April 06, 2009 (LBO) – Sri Lankan Central Bank governor Nivard Cabraal said there was greater space for markets to determine the exchange rate, as the country heads for an International Monetary Fund bailout. The Central Bank lost more than two thirds of its reserve trying to defend a peg with the US dollar from last September as short term capital fled the country.

Authorities have maintained that they intervened in the forex markets to maintain stability in the face of volatile global markets.

“We believe that there is greater space for the exchange markets to operate,” Governor Cabraal told reporters Monday.

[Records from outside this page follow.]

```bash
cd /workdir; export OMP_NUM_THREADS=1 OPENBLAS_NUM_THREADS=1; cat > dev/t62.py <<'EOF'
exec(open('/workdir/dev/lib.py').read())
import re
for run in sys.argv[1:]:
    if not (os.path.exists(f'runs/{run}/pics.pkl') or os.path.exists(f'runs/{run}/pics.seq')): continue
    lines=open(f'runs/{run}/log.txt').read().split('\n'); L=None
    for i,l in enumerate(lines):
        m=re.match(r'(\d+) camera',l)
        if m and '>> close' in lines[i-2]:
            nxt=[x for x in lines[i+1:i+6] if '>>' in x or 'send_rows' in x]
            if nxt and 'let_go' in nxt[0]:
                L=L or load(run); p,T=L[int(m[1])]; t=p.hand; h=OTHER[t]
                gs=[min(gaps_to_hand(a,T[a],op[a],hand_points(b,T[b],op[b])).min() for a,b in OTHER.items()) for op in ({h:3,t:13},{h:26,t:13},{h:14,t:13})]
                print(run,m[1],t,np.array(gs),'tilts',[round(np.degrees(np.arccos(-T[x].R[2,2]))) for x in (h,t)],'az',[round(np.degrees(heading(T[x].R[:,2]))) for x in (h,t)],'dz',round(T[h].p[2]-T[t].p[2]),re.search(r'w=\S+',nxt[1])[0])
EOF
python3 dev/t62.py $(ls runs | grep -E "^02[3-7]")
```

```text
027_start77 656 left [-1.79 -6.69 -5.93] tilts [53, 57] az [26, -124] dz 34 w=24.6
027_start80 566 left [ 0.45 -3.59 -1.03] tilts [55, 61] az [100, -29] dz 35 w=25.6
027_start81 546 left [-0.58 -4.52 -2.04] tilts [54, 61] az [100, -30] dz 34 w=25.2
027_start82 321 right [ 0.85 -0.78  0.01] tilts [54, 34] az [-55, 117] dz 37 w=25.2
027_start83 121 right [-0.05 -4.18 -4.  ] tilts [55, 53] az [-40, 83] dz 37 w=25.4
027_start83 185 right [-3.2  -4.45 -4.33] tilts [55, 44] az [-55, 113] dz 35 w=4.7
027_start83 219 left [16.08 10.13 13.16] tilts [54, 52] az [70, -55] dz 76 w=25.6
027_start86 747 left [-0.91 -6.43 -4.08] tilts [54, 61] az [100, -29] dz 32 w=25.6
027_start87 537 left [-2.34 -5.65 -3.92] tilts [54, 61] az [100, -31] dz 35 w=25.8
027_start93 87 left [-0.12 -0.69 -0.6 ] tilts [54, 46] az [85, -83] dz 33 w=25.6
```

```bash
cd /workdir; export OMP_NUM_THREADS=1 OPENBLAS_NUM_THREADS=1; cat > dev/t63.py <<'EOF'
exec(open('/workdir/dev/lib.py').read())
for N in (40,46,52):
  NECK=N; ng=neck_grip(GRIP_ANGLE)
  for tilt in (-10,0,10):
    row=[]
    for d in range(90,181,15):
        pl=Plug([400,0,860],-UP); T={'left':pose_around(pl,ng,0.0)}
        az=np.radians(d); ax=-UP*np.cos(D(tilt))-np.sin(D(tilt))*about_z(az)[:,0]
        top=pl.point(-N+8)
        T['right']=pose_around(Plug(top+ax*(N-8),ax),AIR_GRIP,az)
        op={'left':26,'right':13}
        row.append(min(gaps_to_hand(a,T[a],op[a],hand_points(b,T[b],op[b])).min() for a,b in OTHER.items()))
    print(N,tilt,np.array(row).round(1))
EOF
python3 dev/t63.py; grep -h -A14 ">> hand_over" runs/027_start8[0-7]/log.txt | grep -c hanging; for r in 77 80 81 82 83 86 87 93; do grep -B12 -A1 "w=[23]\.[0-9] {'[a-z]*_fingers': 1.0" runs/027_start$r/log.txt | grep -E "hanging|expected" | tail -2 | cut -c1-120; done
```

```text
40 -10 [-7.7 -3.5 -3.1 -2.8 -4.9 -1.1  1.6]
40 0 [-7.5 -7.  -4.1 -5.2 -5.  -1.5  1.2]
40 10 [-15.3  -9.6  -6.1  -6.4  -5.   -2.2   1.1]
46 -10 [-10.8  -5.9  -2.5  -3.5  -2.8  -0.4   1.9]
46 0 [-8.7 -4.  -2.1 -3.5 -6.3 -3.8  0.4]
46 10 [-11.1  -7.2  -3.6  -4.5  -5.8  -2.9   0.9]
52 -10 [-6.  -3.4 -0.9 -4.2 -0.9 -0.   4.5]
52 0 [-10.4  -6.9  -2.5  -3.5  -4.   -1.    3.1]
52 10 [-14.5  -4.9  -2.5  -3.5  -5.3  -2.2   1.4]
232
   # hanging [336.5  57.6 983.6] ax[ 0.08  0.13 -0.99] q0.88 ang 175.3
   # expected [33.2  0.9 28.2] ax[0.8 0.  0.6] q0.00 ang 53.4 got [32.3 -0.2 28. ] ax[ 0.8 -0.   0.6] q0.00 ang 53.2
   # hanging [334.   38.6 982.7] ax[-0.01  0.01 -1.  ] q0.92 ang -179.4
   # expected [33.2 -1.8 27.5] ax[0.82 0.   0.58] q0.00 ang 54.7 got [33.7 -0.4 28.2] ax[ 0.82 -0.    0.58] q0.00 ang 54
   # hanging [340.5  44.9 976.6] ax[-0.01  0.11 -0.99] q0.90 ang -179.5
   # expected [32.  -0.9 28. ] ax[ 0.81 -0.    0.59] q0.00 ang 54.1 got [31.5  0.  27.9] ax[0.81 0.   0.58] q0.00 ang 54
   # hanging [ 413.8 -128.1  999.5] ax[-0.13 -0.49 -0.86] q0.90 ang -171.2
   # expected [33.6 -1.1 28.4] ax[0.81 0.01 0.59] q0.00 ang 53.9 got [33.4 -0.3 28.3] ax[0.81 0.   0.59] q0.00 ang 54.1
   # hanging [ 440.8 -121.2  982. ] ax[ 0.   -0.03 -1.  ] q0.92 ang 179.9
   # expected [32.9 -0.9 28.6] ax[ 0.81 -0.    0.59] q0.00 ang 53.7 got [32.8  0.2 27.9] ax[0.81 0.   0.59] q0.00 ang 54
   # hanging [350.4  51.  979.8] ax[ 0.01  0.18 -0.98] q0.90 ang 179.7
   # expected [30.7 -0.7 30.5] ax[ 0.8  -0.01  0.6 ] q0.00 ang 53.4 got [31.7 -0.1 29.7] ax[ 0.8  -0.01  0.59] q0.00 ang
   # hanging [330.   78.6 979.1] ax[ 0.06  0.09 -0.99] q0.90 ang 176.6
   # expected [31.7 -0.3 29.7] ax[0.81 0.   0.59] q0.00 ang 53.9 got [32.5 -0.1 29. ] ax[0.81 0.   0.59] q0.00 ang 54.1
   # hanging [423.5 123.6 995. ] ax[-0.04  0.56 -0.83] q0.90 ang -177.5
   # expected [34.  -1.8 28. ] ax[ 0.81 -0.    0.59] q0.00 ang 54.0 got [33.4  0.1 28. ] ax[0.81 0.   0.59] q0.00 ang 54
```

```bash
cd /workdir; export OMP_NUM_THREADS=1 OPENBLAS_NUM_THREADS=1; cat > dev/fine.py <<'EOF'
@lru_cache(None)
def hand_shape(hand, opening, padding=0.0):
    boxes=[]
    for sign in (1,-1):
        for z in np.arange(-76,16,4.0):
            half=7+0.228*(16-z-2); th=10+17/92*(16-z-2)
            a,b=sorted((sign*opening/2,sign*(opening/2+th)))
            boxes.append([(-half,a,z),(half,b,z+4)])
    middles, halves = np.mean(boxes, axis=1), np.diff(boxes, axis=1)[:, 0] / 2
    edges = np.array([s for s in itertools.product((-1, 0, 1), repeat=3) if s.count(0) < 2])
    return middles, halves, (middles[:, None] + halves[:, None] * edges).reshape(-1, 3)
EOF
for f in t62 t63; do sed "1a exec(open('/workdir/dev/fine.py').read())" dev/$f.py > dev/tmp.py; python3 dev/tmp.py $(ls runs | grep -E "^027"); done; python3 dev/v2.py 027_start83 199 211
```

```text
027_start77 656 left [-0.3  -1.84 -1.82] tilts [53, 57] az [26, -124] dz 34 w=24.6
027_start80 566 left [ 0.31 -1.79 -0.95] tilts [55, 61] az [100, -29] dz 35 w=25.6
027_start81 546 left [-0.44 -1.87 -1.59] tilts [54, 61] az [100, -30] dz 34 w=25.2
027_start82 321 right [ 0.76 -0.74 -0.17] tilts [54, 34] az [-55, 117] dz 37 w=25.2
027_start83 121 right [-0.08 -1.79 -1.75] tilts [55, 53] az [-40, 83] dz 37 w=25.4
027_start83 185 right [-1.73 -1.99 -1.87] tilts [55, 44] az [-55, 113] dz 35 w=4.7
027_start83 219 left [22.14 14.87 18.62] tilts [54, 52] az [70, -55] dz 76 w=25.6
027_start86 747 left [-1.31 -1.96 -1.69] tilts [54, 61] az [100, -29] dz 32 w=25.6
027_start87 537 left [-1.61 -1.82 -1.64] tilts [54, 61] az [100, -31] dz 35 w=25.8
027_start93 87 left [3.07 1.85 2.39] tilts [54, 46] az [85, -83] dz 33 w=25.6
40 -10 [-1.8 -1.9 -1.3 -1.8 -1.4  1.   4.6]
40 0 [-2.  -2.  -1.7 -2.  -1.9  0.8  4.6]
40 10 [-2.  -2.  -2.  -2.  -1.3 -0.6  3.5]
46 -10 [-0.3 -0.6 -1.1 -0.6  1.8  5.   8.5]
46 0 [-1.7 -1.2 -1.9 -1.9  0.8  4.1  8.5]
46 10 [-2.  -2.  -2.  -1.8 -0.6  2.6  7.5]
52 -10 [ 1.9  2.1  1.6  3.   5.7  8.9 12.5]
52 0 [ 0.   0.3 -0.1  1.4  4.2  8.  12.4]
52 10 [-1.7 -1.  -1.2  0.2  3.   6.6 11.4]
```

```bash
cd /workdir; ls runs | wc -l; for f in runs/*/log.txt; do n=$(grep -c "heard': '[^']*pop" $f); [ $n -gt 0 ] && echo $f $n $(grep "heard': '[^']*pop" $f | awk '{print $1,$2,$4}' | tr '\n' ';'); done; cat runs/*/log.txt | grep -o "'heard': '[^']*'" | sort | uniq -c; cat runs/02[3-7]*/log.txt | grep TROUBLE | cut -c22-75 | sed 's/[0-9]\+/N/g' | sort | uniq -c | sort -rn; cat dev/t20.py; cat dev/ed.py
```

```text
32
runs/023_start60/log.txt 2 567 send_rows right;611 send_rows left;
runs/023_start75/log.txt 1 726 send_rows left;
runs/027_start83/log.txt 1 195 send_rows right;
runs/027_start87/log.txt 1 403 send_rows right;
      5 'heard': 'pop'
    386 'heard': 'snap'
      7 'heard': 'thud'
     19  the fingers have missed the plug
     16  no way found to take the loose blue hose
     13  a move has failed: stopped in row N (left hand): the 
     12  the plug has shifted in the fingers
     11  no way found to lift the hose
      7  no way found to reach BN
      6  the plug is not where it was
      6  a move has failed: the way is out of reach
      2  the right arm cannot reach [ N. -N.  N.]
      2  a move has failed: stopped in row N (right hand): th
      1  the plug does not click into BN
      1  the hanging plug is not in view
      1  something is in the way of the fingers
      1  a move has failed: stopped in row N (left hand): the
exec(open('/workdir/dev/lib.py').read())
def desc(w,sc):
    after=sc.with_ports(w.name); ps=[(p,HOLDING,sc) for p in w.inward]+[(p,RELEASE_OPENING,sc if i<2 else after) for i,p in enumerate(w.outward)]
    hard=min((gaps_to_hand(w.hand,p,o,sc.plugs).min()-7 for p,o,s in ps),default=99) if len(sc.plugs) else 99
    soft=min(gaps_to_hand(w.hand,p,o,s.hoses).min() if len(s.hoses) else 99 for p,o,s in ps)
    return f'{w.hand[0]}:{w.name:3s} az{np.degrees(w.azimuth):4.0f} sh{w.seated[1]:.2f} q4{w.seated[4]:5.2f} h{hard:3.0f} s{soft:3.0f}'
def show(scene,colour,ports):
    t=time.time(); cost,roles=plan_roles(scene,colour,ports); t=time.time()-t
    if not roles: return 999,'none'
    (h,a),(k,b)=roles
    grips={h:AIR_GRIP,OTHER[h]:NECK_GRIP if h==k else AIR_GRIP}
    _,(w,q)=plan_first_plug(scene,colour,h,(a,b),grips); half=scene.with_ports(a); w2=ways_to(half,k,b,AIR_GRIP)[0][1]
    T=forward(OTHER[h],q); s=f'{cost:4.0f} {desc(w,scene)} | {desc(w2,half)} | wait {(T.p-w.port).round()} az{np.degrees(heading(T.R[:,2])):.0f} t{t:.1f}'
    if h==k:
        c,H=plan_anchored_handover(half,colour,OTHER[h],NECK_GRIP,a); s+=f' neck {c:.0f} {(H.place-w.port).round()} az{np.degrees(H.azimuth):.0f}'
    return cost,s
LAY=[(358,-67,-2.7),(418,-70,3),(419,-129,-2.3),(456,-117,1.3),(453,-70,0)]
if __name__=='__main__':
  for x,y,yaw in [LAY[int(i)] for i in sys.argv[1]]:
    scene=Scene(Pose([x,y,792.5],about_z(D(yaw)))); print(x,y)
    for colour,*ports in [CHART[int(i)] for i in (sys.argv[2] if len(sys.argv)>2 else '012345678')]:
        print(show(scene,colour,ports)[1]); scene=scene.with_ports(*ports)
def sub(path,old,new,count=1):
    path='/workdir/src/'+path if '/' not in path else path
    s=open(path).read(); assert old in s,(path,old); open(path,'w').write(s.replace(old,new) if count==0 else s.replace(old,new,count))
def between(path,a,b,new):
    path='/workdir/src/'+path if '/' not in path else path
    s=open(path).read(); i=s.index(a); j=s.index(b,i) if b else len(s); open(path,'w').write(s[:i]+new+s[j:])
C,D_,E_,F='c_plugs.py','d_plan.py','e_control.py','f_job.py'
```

“It is happening now also.”

The central bank ended interventions in the last week of March. After dipping to 116.10 rupees against the US dollar, the rupee firmed to 115.60 levels in intra-day trading Monday.

In April the exchange rate trends to be strong, with export firms selling dollars to pay festival advances, despite an expansion in the money supply and cash drawn out of the banking system in a ‘private sector sterilization’ phenomenon.

Pressure on the exchange rate usually resumes in May.

The ‘float’ of the rupee is a ‘prior action’ for an IMF bailout as central bank interventions in forex markets and simultaneous cash injections to money markets to sterilize forex sales results in fresh pressure on the currency and more reserve losses.

Cabraal said negotiations were still underway with the IMF, without elaborating.

An IMF bailout is expected in the last week of April if Sri Lanka can fulfil prior actions.

Sri Lanka had submitted a request for 1.9 billion US dollars from IMF, Cabraal said when asked to whether Sri Lanka could get a higher allocation, amid reports that the island may qualify for around 2.4 billion US dollars of assistance.

Officials said the investors into government treasuries markets as well as short-term credit to the state petroleum utility went out of the country. In October 2008 alone, more than 700 million US dollars had fled the country.

Sri Lanka’s gross official reserves (including net reserves) fell from 3,424 million US dollars in September 2008 to 1.415 million US dollars in January. The Central Bank’s net reserves fell to 1,142 million US dollars.

Since then 293.33 million US dollars had been spent on peg defence. Sovereign debt repayments are not captured in the data.